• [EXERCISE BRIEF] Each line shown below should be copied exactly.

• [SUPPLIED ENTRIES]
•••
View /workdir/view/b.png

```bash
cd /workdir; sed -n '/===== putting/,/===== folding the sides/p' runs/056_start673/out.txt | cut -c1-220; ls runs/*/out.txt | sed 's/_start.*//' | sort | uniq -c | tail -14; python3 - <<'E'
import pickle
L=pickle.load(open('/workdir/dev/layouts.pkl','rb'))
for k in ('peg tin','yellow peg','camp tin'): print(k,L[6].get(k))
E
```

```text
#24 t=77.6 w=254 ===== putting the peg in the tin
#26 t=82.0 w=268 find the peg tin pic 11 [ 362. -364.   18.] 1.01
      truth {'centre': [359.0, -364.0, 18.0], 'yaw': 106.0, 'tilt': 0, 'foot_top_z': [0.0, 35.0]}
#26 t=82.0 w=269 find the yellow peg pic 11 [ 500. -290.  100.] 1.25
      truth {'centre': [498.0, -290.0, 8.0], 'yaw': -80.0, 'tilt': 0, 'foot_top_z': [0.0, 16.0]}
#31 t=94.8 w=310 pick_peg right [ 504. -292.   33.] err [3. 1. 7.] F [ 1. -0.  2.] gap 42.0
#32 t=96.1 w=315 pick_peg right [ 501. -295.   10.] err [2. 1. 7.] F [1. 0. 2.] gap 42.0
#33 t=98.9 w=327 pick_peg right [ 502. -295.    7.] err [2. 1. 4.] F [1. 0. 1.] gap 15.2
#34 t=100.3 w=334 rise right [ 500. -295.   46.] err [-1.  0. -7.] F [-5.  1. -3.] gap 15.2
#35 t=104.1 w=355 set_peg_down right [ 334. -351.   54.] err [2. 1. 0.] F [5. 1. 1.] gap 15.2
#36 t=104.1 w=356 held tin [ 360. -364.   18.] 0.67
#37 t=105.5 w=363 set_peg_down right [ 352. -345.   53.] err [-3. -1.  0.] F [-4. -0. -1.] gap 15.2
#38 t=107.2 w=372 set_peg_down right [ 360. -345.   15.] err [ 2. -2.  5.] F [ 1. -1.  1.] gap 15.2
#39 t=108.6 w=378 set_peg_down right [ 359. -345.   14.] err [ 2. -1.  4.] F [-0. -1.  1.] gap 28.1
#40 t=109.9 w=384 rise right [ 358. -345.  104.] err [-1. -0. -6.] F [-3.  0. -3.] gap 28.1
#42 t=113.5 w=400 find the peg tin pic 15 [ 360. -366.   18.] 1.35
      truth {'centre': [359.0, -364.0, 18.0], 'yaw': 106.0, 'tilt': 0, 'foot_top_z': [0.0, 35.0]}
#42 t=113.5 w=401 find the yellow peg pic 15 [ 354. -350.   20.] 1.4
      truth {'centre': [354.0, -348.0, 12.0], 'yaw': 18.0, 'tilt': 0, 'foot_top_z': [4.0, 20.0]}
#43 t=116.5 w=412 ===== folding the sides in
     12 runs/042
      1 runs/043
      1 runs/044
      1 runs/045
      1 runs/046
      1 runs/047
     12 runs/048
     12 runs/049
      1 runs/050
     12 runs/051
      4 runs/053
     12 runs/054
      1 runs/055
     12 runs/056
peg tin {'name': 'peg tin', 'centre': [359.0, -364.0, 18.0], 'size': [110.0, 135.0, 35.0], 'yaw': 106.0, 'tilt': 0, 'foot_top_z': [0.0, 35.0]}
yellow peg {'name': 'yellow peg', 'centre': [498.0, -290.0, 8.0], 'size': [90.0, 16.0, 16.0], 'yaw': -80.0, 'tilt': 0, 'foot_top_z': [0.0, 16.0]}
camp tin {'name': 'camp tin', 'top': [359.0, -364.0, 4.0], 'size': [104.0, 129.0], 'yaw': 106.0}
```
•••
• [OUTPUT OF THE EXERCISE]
View /workdir/view/b.png

```bash
cd /workdir; sed -n '/===== putting/,/===== folding the sides/p' runs/056_start673/out.txt | cut -c1-220; ls runs/*/out.txt | sed 's/_start.*//' | sort | uniq -c | tail -14; python3 - <<'E'
import pickle
L=pickle.load(open('/workdir/dev/layouts.pkl','rb'))
for k in ('peg tin','yellow peg','camp tin'): print(k,L[6].get(k))
E
```

```text
#24 t=77.6 w=254 ===== putting the peg in the tin
#26 t=82.0 w=268 find the peg tin pic 11 [ 362. -364.   18.] 1.01
      truth {'centre': [359.0, -364.0, 18.0], 'yaw': 106.0, 'tilt': 0, 'foot_top_z': [0.0, 35.0]}
#26 t=82.0 w=269 find the yellow peg pic 11 [ 500. -290.  100.] 1.25
      truth {'centre': [498.0, -290.0, 8.0], 'yaw': -80.0, 'tilt': 0, 'foot_top_z': [0.0, 16.0]}
#31 t=94.8 w=310 pick_peg right [ 504. -292.   33.] err [3. 1. 7.] F [ 1. -0.  2.] gap 42.0
#32 t=96.1 w=315 pick_peg right [ 501. -295.   10.] err [2. 1. 7.] F [1. 0. 2.] gap 42.0
#33 t=98.9 w=327 pick_peg right [ 502. -295.    7.] err [2. 1. 4.] F [1. 0. 1.] gap 15.2
#34 t=100.3 w=334 rise right [ 500. -295.   46.] err [-1.  0. -7.] F [-5.  1. -3.] gap 15.2
#35 t=104.1 w=355 set_peg_down right [ 334. -351.   54.] err [2. 1. 0.] F [5. 1. 1.] gap 15.2
#36 t=104.1 w=356 held tin [ 360. -364.   18.] 0.67
#37 t=105.5 w=363 set_peg_down right [ 352. -345.   53.] err [-3. -1.  0.] F [-4. -0. -1.] gap 15.2
#38 t=107.2 w=372 set_peg_down right [ 360. -345.   15.] err [ 2. -2.  5.] F [ 1. -1.  1.] gap 15.2
#39 t=108.6 w=378 set_peg_down right [ 359. -345.   14.] err [ 2. -1.  4.] F [-0. -1.  1.] gap 28.1
#40 t=109.9 w=384 rise right [ 358. -345.  104.] err [-1. -0. -6.] F [-3.  0. -3.] gap 28.1
#42 t=113.5 w=400 find the peg tin pic 15 [ 360. -366.   18.] 1.35
      truth {'centre': [359.0, -364.0, 18.0], 'yaw': 106.0, 'tilt': 0, 'foot_top_z': [0.0, 35.0]}
#42 t=113.5 w=401 find the yellow peg pic 15 [ 354. -350.   20.] 1.4
      truth {'centre': [354.0, -348.0, 12.0], 'yaw': 18.0, 'tilt': 0, 'foot_top_z': [4.0, 20.0]}
#43 t=116.5 w=412 ===== folding the sides in
     12 runs/042
      1 runs/043
      1 runs/044
      1 runs/045
      1 runs/046
      1 runs/047
     12 runs/048
     12 runs/049
      1 runs/050
     12 runs/051
      4 runs/053
     12 runs/054
      1 runs/055
     12 runs/056
peg tin {'name': 'peg tin', 'centre': [359.0, -364.0, 18.0], 'size': [110.0, 135.0, 35.0], 'yaw': 106.0, 'tilt': 0, 'foot_top_z': [0.0, 35.0]}
yellow peg {'name': 'yellow peg', 'centre': [498.0, -290.0, 8.0], 'size': [90.0, 16.0, 16.0], 'yaw': -80.0, 'tilt': 0, 'foot_top_z': [0.0, 16.0]}
camp tin {'name': 'camp tin', 'top': [359.0, -364.0, 4.0], 'size': [104.0, 129.0], 'yaw': 106.0}
```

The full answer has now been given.